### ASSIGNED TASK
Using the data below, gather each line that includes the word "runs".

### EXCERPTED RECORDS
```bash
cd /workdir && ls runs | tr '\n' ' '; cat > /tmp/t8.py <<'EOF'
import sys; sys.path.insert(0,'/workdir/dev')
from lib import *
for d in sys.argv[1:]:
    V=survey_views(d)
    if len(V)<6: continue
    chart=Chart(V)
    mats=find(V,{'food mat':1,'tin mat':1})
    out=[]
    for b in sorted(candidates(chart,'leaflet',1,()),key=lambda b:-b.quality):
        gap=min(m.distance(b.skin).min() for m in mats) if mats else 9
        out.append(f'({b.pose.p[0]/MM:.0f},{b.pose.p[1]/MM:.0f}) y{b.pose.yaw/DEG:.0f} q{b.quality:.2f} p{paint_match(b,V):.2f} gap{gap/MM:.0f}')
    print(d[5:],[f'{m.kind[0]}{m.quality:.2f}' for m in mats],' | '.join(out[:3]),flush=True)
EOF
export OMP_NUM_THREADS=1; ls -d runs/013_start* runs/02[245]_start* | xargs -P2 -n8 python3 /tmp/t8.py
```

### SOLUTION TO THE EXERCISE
cd /workdir && ls runs | tr '\n' ' '; cat > /tmp/t8.py <<'EOF'
export OMP_NUM_THREADS=1; ls -d runs/013_start* runs/02[245]_start* | xargs -P2 -n8 python3 /tmp/t8.py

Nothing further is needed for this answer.